The largest cause for this change of heart is likely a sequence of 2020 events: the murder of George Floyd, the protests that followed, and the violence that eventually accompanied or followed those protests, which ultimately took at least twenty lives and cost billions of dollars in property damage. This sequence of events was also tied into the COVID-19 pandemic as well; large gatherings had often been prohibited, or at least discouraged, but were suddenly condoned by public figures when it came to a particular favored cause.
Cole argues that Republicans saw the mayhem, arson, murders that followed in places like Seattle, Atlanta, Kenosha, Minneapolis, Portland, etc. as a serious problem even as the media was praising BLM and doing its best to help make “defund the police” sound like a good idea. And corporations were essentially seen as siding with the chaos.

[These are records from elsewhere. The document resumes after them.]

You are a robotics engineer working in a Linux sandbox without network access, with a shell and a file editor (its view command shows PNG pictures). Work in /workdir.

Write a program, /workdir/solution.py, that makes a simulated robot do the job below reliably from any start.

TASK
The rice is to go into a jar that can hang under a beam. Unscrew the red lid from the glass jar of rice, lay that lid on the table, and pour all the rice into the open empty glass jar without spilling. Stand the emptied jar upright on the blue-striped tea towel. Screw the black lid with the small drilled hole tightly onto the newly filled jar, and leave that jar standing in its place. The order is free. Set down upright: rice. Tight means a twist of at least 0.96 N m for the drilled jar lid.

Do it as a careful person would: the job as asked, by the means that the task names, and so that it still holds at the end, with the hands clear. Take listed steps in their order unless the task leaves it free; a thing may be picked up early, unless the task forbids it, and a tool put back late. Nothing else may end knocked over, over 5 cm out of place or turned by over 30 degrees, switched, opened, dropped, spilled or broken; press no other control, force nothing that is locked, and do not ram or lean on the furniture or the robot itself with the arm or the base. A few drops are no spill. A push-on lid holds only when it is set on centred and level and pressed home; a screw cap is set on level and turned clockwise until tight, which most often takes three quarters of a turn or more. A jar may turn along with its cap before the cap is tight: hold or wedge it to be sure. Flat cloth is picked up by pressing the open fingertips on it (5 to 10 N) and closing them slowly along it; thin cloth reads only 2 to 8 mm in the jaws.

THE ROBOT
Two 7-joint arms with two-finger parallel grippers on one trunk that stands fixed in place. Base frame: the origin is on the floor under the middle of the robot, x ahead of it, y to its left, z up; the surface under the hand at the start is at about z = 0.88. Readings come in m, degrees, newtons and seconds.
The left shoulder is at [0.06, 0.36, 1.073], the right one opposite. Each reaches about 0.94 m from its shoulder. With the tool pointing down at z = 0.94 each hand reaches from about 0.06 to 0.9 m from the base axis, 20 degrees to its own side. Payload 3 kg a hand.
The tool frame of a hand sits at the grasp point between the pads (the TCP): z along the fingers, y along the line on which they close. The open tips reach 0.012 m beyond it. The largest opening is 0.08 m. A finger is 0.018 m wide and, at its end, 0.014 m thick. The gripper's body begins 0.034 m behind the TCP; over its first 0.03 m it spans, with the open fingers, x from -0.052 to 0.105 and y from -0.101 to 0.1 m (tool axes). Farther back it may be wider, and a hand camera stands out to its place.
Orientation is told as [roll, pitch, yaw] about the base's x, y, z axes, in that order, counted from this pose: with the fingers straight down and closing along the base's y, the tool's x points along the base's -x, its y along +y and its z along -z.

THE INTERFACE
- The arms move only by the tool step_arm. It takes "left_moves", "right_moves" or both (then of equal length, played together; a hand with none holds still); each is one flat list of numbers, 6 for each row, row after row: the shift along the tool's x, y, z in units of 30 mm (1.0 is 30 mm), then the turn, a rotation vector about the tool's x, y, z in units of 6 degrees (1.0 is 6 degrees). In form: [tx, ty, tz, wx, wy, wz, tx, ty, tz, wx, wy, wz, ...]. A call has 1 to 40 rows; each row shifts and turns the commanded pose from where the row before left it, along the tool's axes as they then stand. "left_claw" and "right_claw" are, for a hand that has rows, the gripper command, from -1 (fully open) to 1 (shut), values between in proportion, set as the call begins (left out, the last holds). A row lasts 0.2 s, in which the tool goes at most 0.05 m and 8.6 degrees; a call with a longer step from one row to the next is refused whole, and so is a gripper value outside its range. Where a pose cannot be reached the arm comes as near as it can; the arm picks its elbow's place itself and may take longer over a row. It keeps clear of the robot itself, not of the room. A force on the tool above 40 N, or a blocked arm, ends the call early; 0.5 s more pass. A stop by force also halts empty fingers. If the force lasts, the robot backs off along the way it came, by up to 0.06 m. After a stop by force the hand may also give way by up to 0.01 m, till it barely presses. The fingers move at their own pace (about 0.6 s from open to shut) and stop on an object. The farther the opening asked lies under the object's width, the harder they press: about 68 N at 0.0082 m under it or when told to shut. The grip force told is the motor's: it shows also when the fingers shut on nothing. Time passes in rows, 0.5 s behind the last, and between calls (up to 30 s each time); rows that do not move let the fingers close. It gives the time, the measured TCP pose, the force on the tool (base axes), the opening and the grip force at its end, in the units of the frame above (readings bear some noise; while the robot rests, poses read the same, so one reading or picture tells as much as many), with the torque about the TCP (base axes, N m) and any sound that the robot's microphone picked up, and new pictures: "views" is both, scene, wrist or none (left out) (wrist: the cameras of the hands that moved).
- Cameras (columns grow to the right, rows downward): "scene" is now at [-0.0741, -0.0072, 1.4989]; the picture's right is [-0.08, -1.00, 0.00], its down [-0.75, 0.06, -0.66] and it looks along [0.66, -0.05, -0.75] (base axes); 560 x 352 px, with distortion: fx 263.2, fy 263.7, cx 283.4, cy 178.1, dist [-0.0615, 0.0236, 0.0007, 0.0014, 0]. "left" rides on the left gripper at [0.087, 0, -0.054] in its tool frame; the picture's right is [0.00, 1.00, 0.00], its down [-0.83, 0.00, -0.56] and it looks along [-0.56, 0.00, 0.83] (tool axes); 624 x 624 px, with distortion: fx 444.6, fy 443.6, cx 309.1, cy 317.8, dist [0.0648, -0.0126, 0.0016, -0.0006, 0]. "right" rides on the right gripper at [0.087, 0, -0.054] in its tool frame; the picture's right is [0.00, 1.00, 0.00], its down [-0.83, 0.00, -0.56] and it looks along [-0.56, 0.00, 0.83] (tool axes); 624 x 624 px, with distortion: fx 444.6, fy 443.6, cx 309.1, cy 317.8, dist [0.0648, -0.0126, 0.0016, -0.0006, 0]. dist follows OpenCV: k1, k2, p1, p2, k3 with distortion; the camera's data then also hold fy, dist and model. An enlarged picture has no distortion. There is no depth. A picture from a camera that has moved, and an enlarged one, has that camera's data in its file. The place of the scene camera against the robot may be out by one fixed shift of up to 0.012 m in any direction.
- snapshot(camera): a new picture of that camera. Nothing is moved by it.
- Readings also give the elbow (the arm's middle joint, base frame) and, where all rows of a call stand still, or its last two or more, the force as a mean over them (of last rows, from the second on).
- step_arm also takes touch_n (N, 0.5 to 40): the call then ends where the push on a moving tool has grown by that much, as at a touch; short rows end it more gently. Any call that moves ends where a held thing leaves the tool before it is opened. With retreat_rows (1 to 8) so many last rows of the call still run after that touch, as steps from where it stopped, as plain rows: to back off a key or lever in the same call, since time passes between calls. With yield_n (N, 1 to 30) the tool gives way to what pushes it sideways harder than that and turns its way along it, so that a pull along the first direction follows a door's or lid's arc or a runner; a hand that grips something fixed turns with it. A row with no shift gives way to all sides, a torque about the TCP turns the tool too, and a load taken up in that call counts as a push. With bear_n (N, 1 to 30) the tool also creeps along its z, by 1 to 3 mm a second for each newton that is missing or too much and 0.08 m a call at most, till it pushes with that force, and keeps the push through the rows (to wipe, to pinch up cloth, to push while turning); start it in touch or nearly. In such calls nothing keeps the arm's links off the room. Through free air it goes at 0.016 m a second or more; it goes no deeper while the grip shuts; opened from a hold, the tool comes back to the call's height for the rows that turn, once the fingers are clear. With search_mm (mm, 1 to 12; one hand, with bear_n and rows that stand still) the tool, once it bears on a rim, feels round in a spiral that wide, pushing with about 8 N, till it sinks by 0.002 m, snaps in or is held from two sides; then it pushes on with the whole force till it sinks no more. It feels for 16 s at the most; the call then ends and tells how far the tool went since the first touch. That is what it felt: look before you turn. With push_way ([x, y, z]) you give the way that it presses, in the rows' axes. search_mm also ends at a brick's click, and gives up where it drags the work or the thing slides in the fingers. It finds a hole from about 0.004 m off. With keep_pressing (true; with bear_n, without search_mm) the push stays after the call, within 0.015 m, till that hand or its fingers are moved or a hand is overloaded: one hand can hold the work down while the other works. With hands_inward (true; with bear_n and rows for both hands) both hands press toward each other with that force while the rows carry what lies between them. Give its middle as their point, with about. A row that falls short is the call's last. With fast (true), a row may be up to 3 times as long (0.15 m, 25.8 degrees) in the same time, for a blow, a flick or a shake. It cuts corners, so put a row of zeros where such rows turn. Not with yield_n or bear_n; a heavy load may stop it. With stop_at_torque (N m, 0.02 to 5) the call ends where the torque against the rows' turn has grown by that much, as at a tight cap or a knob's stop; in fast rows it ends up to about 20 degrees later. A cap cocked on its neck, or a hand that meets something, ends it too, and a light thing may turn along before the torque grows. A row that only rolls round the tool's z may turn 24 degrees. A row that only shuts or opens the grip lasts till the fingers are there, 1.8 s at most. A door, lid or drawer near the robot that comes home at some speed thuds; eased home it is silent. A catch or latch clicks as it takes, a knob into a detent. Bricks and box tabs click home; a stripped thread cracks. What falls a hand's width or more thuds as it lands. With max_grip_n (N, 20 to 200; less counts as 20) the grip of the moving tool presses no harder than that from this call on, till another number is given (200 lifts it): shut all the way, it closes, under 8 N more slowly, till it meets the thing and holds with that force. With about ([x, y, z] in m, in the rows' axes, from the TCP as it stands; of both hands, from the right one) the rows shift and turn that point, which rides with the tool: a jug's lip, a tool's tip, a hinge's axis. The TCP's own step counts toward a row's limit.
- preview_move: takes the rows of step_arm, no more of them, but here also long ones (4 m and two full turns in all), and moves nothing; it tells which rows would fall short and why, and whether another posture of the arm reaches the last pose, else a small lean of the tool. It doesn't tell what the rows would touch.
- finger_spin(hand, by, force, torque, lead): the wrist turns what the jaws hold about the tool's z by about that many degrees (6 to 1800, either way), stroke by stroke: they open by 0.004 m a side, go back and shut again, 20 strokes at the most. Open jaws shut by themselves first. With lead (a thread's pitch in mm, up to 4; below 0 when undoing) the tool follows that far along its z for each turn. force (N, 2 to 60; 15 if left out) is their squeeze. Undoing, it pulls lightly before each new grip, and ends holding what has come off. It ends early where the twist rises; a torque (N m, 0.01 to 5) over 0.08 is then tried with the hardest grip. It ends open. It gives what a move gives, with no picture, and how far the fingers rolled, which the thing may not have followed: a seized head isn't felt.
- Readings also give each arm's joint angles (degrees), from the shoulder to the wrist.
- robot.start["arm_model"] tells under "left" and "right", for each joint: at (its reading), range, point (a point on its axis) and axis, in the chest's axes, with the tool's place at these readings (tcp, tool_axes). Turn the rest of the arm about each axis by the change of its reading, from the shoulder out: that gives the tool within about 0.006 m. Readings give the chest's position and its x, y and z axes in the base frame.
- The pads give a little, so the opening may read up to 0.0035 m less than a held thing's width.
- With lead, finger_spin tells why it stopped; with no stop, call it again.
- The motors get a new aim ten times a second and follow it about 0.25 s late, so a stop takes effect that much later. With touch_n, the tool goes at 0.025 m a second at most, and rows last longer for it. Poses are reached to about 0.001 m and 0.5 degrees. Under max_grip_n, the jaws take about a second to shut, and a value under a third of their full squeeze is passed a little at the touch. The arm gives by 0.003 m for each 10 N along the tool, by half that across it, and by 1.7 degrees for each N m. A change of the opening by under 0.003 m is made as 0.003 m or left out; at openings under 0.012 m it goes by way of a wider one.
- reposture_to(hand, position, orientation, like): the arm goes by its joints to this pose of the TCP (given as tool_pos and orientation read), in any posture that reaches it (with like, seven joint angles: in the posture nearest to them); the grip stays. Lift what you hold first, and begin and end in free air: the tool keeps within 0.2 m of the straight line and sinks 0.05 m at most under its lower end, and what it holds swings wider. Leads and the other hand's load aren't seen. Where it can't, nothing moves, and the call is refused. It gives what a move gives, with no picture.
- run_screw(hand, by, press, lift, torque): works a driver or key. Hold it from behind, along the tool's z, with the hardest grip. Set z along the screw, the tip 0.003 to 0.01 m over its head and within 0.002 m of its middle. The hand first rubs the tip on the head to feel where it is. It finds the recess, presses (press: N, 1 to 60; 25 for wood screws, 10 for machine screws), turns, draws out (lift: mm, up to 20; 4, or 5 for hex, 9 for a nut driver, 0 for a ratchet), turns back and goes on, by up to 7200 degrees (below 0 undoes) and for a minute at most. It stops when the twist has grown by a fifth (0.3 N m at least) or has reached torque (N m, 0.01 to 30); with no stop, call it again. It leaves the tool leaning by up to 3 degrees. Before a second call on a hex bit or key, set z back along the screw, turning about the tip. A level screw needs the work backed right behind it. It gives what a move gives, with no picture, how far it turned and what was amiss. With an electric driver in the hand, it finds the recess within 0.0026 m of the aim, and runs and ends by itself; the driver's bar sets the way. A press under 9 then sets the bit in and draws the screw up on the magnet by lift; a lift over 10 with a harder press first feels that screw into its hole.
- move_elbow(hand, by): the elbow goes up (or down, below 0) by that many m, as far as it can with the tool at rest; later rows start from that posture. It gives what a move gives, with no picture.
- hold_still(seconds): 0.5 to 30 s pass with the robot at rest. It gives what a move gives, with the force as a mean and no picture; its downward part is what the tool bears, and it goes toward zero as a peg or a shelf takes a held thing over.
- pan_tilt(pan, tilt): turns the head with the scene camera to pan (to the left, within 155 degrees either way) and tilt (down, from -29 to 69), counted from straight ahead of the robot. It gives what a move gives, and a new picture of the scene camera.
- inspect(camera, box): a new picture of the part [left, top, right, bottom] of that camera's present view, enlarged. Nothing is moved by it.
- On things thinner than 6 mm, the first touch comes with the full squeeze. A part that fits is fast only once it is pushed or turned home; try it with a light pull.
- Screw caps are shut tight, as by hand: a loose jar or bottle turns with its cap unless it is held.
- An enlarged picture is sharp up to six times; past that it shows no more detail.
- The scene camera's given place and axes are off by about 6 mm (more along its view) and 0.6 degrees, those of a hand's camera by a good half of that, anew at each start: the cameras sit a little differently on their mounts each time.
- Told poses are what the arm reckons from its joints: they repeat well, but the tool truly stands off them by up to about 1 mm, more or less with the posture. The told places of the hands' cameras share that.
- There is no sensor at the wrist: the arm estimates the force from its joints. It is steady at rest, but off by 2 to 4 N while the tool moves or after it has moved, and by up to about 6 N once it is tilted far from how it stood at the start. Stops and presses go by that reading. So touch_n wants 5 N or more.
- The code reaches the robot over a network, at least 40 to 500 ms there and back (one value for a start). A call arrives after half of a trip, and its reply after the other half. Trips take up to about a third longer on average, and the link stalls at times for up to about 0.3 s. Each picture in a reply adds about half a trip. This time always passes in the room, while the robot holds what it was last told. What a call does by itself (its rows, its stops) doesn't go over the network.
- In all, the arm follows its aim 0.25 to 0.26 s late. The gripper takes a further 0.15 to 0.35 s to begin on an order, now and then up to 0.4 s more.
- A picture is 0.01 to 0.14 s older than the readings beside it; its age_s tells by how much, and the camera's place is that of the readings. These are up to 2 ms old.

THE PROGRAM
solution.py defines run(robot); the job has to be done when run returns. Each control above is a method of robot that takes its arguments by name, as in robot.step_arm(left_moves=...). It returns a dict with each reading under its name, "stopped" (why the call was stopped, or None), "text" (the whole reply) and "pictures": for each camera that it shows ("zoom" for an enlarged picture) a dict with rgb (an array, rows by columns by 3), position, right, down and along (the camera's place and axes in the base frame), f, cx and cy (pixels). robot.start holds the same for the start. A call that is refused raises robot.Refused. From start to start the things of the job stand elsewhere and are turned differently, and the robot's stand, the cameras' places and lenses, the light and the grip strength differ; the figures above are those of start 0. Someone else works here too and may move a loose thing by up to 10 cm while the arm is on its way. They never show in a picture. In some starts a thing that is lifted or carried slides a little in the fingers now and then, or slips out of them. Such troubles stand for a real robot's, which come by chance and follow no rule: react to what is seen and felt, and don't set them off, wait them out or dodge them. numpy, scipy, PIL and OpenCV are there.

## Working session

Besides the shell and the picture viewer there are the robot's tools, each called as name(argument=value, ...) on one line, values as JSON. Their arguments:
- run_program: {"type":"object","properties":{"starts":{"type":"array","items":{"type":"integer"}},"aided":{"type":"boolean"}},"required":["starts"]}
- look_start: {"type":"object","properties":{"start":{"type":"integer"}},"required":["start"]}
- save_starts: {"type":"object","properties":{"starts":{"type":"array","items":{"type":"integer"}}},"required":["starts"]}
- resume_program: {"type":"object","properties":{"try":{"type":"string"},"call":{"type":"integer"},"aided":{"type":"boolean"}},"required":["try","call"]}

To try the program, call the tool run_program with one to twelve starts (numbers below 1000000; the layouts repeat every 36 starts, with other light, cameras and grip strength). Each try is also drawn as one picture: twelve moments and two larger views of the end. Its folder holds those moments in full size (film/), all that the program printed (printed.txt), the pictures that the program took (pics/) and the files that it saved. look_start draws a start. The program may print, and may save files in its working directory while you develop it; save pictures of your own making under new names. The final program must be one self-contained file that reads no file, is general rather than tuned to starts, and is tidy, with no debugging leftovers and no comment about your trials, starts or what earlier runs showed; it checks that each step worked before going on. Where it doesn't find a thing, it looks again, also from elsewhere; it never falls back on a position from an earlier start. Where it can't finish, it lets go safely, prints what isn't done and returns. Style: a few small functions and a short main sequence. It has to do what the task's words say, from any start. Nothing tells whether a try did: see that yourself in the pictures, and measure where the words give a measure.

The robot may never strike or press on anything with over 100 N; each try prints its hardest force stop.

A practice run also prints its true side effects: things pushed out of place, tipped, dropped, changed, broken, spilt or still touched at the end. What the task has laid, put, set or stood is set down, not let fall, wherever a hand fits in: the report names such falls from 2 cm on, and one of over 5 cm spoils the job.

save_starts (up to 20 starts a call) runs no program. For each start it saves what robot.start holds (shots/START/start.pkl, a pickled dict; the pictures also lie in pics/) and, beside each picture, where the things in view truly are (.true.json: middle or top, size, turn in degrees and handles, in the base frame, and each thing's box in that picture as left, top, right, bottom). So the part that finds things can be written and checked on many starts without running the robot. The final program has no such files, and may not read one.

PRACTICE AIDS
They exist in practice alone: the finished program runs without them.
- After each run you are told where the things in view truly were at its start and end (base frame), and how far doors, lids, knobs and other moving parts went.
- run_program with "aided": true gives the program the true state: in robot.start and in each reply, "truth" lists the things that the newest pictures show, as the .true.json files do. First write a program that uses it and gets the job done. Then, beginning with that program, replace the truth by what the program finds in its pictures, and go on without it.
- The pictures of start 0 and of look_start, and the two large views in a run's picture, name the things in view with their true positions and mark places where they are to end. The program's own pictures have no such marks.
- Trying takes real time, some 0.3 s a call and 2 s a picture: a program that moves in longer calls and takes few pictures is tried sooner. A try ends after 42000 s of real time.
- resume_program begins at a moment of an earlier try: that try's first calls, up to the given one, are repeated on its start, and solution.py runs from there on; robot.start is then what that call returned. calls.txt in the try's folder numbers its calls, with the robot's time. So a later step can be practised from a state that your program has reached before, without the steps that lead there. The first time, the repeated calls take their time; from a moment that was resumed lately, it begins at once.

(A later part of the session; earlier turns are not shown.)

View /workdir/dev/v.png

The bottom line is that the Floyd protests and their aftermath had a variety of consequences, many of them bad ones. And conservatives were quite attuned to the ill effects.

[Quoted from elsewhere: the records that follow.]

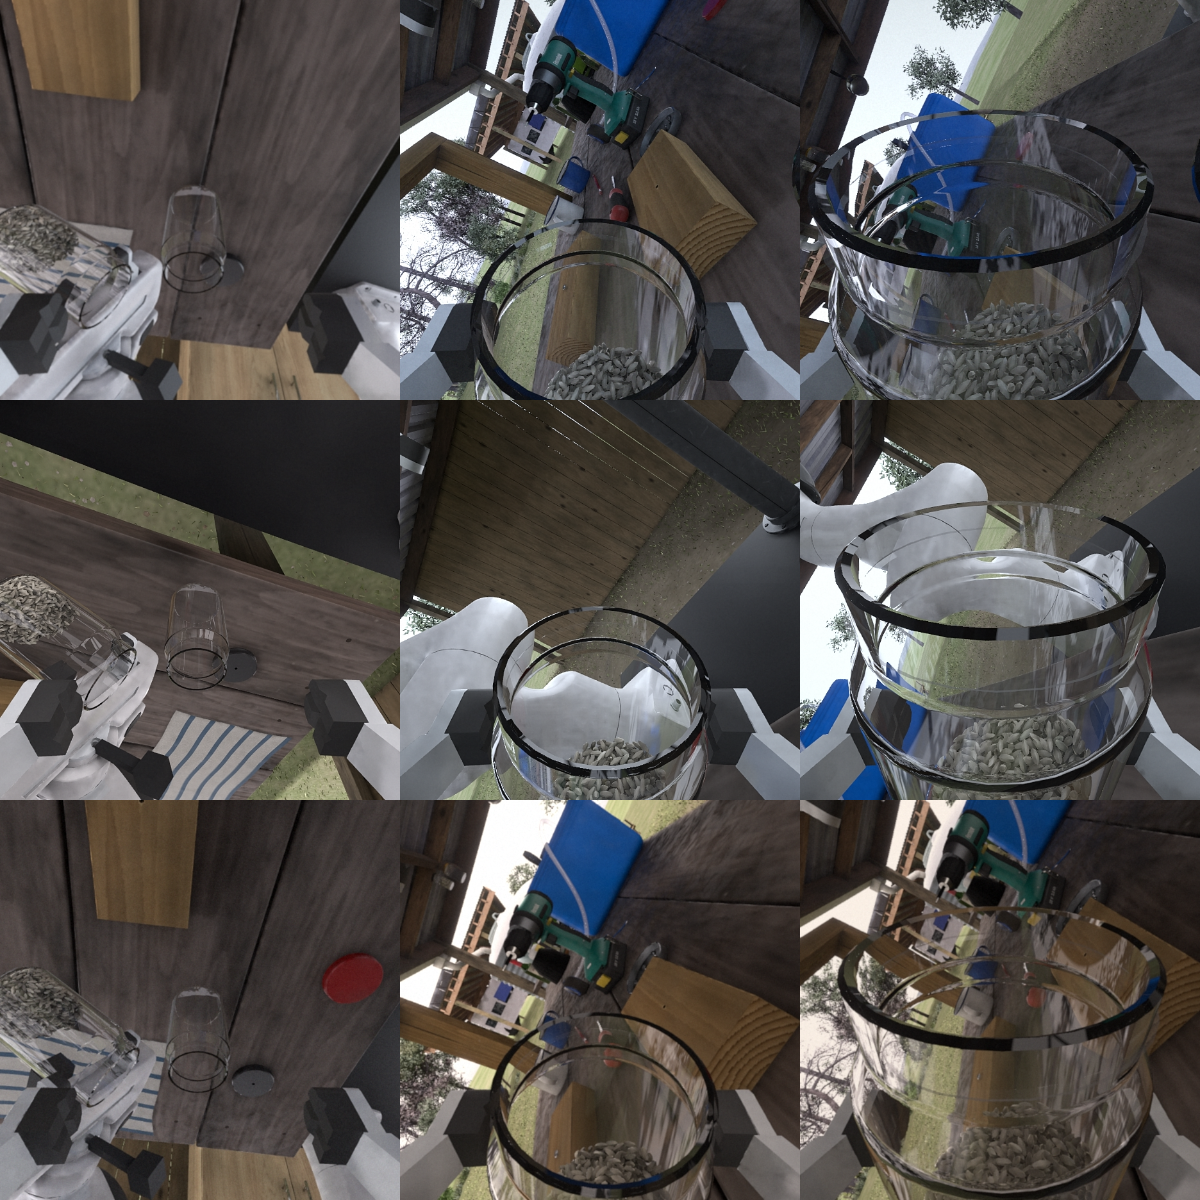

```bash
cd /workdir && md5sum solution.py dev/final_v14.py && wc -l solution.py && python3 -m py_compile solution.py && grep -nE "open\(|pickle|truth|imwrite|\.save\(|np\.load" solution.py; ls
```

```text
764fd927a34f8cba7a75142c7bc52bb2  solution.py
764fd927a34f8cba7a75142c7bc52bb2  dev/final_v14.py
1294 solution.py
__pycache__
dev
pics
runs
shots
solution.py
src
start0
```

By contrast, corporations engaged with this moment with unreserved support of the 2020 protests, in some cases to the point of absurdity. The fruit candy Gushers, for example, tweeted “Gushers wouldn’t be Gushers without the Black community and your voices. We’re working with Fruit by the Foot on creating space to amplify that. We see you. We stand with you.”
It’s easy to make fun of Gushers, but the overall subject matter was a serious one. To conservatives, it was like public order was collapsing. Police should not be retreating from their precincts and ceding territory to anarchists. It’s not a thing that’s supposed to happen. And conservatives saw those unambiguous statements of corporate support as if corporations were cheering on the disorder, too, not just the calls for better policework.

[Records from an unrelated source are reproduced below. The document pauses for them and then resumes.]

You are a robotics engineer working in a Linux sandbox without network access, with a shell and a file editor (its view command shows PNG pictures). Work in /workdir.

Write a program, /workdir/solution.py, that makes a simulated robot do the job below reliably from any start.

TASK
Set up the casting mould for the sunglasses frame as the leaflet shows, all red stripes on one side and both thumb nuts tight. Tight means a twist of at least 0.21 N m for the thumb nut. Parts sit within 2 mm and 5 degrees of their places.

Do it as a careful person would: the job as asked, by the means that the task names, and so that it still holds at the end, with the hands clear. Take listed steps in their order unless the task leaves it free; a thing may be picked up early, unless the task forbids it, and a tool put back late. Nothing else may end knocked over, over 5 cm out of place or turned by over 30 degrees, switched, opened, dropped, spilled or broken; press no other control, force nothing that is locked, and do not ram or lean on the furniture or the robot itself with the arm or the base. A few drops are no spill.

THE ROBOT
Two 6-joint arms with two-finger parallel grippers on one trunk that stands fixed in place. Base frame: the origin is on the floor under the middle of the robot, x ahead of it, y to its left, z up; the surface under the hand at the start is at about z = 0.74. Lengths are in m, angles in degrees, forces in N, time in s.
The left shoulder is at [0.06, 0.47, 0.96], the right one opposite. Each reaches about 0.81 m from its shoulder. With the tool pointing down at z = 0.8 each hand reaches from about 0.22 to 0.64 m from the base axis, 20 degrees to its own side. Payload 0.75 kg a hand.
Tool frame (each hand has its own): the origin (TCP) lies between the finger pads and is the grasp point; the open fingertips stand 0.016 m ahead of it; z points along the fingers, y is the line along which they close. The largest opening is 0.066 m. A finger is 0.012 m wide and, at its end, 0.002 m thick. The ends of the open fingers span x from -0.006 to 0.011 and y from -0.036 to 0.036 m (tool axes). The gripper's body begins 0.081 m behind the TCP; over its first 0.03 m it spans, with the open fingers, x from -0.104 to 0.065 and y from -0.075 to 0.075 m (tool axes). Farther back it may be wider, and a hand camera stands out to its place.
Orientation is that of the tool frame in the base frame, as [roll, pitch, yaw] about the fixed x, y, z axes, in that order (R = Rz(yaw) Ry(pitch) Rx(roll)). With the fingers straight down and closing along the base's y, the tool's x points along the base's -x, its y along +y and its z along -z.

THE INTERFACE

Speaking only for myself, there were a lot of protests around the country that weren’t violent. Some of the less extreme proposals being offered by protesters (police body cameras) were ones I supported. But the moment people started burning down police precincts and small businesses and murdering people, including innocent children, and setting up autonomous zones in the midst of major cities, I was ready for a swift return to law and order. The fact that major corporations were ignoring all of that and pledging millions toward whatever their DEI staff was telling them to do seemed crazy. Again, I’m speaking for myself but I think that graph above suggests I wasn’t the only person on the right who felt that way.
There’s a lot more to Cole’s piece including his analysis, partly borrowed from Josh Barro, that the GOP’s argument isn’t with shareholders it’s with management.
…from shareholders’ perspective, excessively left-wing corporate statements may well be what economists call agency costs. You hire someone (an “agent”) to do a job, but they have preferences of their own, and those differ from yours, sometimes to your disadvantage…
It’s debatable where you’d draw the line between respecting freedom for the agent and fidelity to the agent’s task. But Republicans are thinking about doing more to curb politicking adverse to shareholder interests, and laying the legal groundwork to empower relatively right-leaning shareholders to rein in relatively left-wing management.
We’ll see where this goes but I think the basic idea here is that the GOP has turned a corner with regard to woke corporate activism, just as they have with regard to woke public school activism. A laissez-faire approach to these issues doesn’t work when your woke opponents behave like members of a cult whose goal is to seize control of everything in public life one institution at a time.